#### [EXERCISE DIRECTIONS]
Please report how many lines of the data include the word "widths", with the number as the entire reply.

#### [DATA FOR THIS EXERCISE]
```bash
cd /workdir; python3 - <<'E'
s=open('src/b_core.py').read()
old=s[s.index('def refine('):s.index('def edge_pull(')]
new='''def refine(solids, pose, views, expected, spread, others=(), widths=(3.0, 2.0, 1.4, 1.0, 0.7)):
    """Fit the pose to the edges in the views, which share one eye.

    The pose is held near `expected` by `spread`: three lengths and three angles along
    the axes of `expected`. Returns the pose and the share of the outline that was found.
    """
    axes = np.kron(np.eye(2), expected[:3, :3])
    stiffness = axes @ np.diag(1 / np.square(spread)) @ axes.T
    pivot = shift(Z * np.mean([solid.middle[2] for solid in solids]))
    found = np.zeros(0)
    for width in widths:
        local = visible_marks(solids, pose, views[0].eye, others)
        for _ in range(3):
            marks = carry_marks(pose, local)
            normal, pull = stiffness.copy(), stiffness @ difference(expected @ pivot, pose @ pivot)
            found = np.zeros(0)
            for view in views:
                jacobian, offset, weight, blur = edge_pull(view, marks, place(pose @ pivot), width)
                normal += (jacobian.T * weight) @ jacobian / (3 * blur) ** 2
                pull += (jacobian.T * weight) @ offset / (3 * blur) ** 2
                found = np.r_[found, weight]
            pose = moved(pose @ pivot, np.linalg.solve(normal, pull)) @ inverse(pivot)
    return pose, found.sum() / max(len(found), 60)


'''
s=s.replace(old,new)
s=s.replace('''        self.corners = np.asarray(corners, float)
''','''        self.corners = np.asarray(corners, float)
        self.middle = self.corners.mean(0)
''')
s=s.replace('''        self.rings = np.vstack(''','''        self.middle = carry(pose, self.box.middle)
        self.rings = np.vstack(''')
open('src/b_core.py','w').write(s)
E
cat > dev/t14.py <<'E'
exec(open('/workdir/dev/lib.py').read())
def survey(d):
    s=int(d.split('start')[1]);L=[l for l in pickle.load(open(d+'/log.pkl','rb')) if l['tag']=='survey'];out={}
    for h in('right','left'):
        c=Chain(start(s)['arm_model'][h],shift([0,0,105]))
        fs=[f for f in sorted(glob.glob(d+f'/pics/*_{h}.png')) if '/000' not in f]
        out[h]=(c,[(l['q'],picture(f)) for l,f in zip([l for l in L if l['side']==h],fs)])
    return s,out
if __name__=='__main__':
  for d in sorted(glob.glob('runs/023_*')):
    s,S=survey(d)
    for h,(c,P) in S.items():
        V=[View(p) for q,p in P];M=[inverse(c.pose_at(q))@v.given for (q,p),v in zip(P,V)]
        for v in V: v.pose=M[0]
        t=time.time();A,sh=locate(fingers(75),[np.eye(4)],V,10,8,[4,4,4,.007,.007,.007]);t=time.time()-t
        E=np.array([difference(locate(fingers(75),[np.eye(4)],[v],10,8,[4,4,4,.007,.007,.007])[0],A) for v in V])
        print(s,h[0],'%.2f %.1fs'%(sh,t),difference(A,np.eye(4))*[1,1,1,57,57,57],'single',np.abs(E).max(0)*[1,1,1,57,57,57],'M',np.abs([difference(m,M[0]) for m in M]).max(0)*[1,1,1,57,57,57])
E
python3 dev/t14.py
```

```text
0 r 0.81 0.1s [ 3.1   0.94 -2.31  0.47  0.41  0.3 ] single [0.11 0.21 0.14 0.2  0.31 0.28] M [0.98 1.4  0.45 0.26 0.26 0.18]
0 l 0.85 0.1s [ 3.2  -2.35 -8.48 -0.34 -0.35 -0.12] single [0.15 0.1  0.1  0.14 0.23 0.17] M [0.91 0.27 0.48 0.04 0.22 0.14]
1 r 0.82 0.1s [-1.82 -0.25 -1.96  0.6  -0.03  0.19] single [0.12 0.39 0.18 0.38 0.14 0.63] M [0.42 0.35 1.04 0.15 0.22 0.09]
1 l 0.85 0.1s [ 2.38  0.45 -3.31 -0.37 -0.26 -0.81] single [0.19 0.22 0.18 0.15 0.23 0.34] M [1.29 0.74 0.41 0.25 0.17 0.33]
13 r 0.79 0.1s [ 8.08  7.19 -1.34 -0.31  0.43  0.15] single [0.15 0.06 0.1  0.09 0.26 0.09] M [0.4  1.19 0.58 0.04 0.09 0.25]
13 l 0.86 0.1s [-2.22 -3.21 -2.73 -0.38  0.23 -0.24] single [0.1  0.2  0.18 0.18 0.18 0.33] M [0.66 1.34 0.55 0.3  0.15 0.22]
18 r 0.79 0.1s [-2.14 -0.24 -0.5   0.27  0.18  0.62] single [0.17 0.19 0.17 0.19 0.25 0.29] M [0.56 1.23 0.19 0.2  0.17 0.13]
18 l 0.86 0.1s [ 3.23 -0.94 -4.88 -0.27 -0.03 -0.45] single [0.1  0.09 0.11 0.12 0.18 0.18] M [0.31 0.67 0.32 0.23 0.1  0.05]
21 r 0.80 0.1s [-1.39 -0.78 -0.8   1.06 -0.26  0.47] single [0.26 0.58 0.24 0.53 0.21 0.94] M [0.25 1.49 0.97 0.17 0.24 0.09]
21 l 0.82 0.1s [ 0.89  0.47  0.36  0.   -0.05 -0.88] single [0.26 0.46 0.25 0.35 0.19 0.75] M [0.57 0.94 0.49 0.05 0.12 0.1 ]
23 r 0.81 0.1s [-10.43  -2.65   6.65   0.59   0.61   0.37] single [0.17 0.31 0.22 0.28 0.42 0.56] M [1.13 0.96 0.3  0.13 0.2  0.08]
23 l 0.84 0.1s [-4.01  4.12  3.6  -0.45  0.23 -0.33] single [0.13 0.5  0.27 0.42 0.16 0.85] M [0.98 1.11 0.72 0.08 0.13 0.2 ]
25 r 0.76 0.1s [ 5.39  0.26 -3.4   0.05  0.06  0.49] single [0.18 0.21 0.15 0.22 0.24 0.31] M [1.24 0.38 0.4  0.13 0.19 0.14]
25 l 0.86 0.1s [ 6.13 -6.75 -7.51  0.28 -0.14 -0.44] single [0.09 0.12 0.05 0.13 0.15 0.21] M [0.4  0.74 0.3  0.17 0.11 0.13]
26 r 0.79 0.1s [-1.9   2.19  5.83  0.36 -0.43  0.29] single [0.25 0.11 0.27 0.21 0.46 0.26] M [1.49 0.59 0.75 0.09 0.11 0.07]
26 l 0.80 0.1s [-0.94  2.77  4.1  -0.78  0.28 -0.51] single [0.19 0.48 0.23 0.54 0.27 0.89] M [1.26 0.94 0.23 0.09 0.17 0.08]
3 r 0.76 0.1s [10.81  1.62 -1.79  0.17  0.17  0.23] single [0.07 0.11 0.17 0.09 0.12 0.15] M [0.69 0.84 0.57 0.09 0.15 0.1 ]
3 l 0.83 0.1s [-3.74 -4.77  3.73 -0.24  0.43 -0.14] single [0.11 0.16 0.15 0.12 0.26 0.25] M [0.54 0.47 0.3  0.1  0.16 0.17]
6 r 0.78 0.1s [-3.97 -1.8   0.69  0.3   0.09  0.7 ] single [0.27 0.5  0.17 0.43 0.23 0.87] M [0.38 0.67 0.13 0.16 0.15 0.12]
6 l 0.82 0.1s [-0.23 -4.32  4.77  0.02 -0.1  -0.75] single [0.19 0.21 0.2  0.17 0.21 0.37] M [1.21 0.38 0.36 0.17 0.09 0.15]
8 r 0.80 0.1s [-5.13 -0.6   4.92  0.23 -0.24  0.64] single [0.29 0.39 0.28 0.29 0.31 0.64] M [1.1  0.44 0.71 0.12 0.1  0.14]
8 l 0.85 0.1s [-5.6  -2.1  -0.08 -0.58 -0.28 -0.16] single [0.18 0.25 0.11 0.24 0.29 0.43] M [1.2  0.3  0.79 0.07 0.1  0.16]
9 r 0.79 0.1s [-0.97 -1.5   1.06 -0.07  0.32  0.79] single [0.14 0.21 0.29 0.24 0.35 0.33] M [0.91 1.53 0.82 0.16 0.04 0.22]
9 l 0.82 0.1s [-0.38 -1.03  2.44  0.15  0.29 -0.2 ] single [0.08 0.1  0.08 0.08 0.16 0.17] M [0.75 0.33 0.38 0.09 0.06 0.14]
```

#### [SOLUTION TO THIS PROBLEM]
2